= Equal consideration of interests =

Principle in utilitarian ethics

The principle of equal consideration of interests is a moral principle that states that one should both include all affected interests when calculating the rightness of an action and weigh those interests equally. The term "equal consideration of interests" first appeared in Australian moral philosopher Peter Singer's 1975 book Animal Liberation. Singer asserts that if all beings, not just humans, are included as having interests that must be considered, then the principle of equal consideration of interests opposes not only racism and sexism, but also speciesism. Jeremy Bentham argued that a being's capacity to suffer is what is morally relevant when considering their interests, not their capacity for reason.

The principle is related to broader philosophical concepts of impartiality, though impartiality can refer to many other senses of equality, particularly in justice.

==Etymology==
The expression "equal consideration of interests" first appeared in Practical Ethics, a 1979 book by Peter Singer. The idea is that it is much more relevant to consider the interests of the individual rather than their rights, which are philosophically irrelevant.

==The principle==
Equal consideration of interests refers to the moral principle that requires human beings to consider equally all the interests of those affected by their actions. They must weigh the interests of all parties on the same scale, to use Singer's metaphor. This principle opposes theories that exclude the interests of certain parties from moral calculations or that measure certain interests differently from others. Jeremy Bentham's early 19th-century maxim "Each counts as one, and none counts as more than one" can be considered the formulation of the principle of equal consideration of interests, and, more generally, the basis of utilitarianism. This principle is also representative of the view of Peter Singer, a utilitarian philosopher who explicitly uses this principle as the basis of his ethical theory.

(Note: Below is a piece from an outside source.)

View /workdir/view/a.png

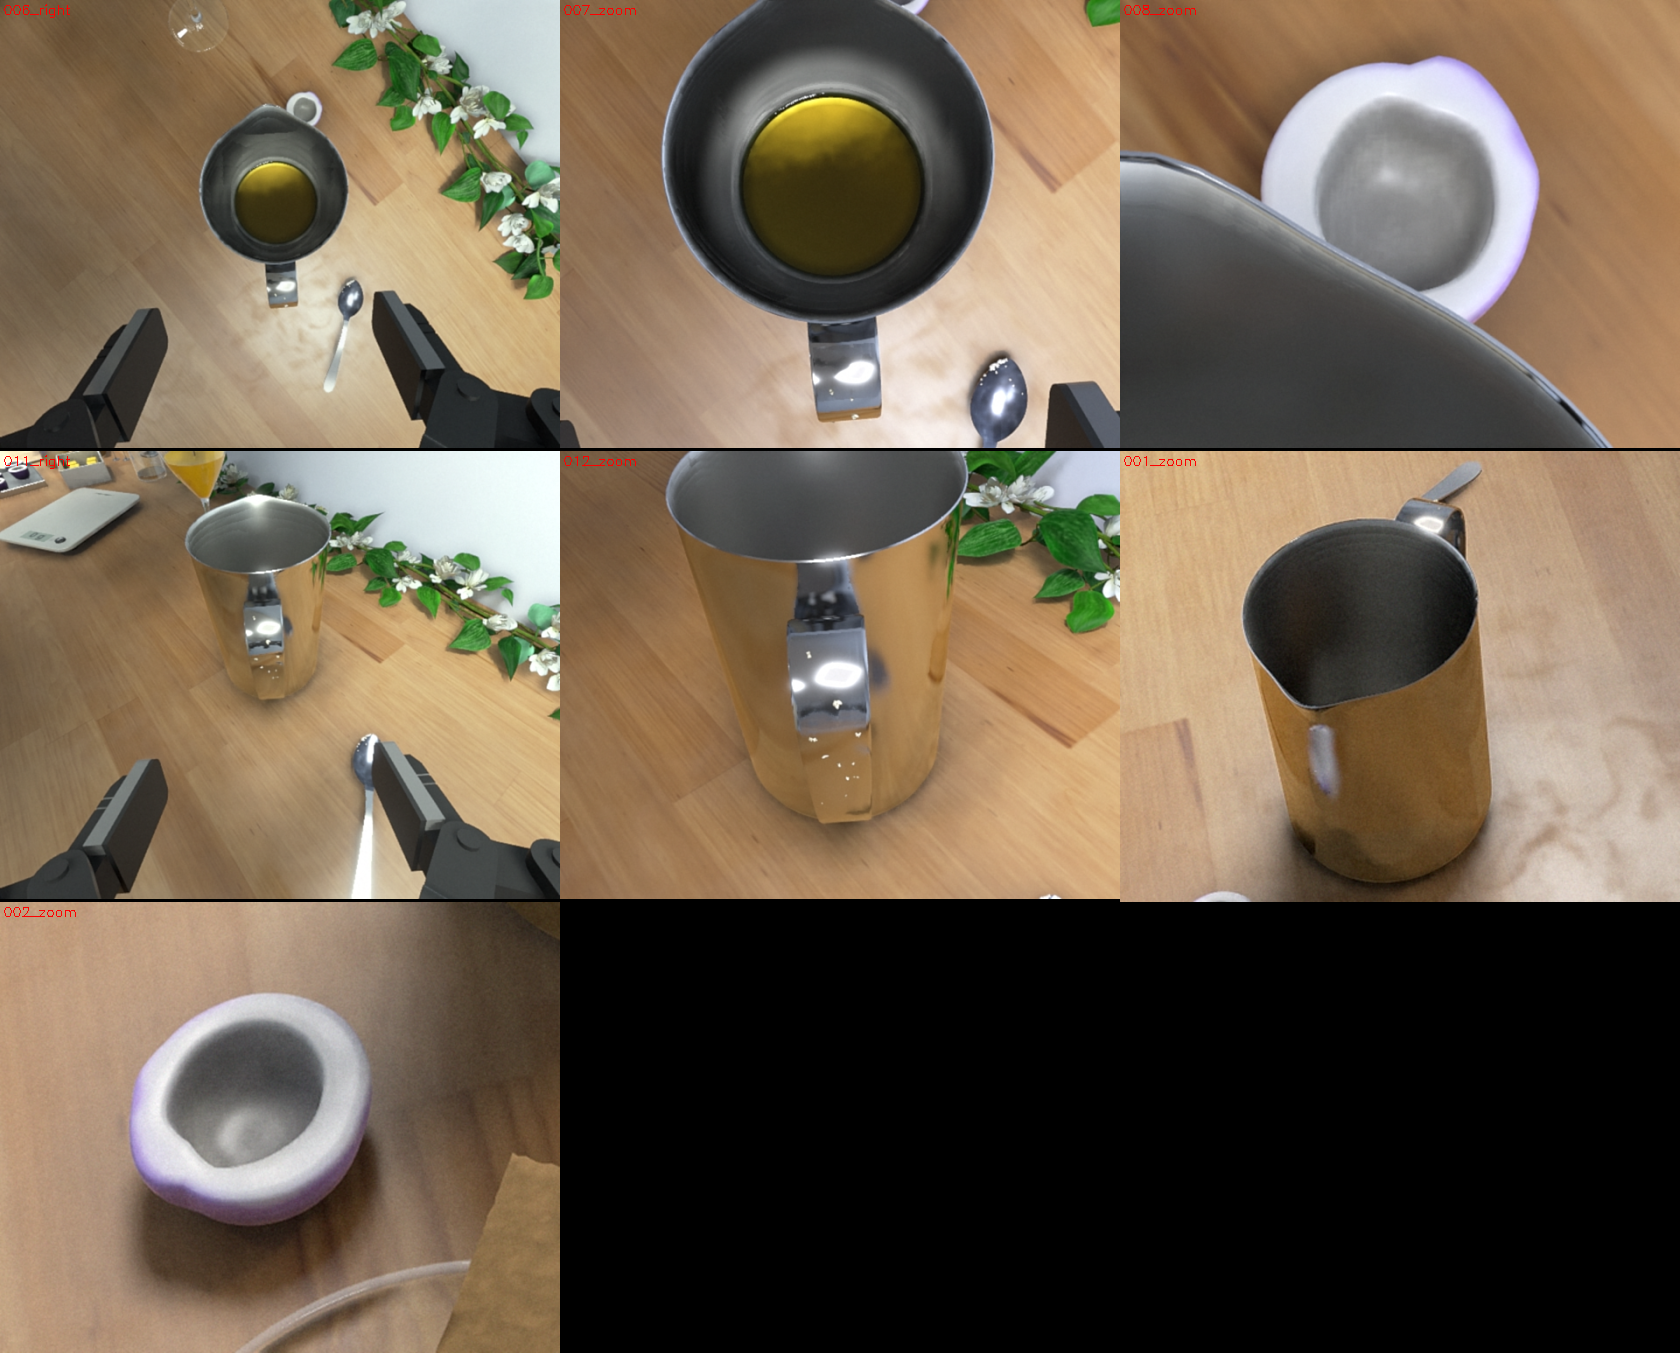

All individuals with interests, whether simple (interests of not suffering or not dying) or complex, are affected by the principle. Thus, the principle of equal consideration of interests opposes not only racism and sexism, but also speciesism and certain forms of nationalism.

==Arguments for equal consideration of interests==
Singer argues that the interests of animals should be considered equally to those of humans, in cases where the two groups share a characteristic, such as the experience of suffering. However, in cases where two groups do not have the same characteristics, it would not always be useful to grant them the same rights. For example, it makes sense to grant the right to vote to both men and women, because both men and women have the same interest in being able to vote. But it would be pointless to grant the right to vote to chickens because chickens do not want to vote and would be intellectually incapable of doing so.

In contrast, the Universal Declaration of Human Rights provides that "Everyone has the right to life, liberty and security of person." It is a right that all men and women have an interest in enjoying, but one that chickens and all sentient animals would also have an interest in enjoying. Consequently, according to the principle of equal consideration of interests, all sentient animals, human and non-human alike, should enjoy the right to life, liberty, and security.

In the words of Jeremy Bentham,

"The French have already discovered that the blackness of the skin is no reason a human being should be abandoned without redress to the caprice of a tormentor. It may one day come to be recognised that the number of the legs, the villosity of the skin, or the termination of the os sacrum are reasons equally insufficient for abandoning a sensitive being to the same fate. What else is it that should trace the insuperable line? Is it the faculty of reason or perhaps the faculty of discourse? But a full-grown horse or dog, is beyond comparison a more rational, as well as a more conversable animal, than an infant of a day or a week or even a month, old. But suppose the case were otherwise, what would it avail? The question is not, Can they reason? nor, Can they talk? but, Can they suffer?"

In doing so, Bentham emphasizes that the relevant criterion for granting the right to life and security is the capacity to suffer, not the capacity to reason or to speak. The capacity to suffer is sufficient to require protection from suffering. Singer explains this idea in Animal Equality Explained to Humans:

"The capacity to suffer or to experience pleasure is a necessary condition for having any interest in the first place; it is a condition that must be met, otherwise it makes no sense to speak of interests." It makes no sense to say that it is against a stone's interests to be kicked by a child. A stone has no interests because it cannot suffer. Nothing we can do can have any consequences for its well-being. A mouse, on the other hand, has an interest in not being tormented, because if we torment it, it will suffer."

To determine the most moral course of action, Singer argues that one must consider "how much" one benefits from a situation, versus "how much" another suffers: "The essence of the principle of equal consideration of interests is to give equal weight in our moral reflections to the interests of all those affected by our actions. This means that if only X and Y are affected by an action, and X stands to lose more than Y stands to gain, then it is better not to perform the action." In the case of eating animal flesh, which is not essential for good health, the benefit to humans is only in temporary gustatory pleasure, while the cost to the animal is immense.

==Critiques==
Philosophy professor Bonnie Steinbock and law professor William Baxter reject the concept of giving equal consideration of interests. They do not dispute the term "equal consideration of interests," but argue that rights granted to individuals are not only always arbitrary, but should be arbitrary.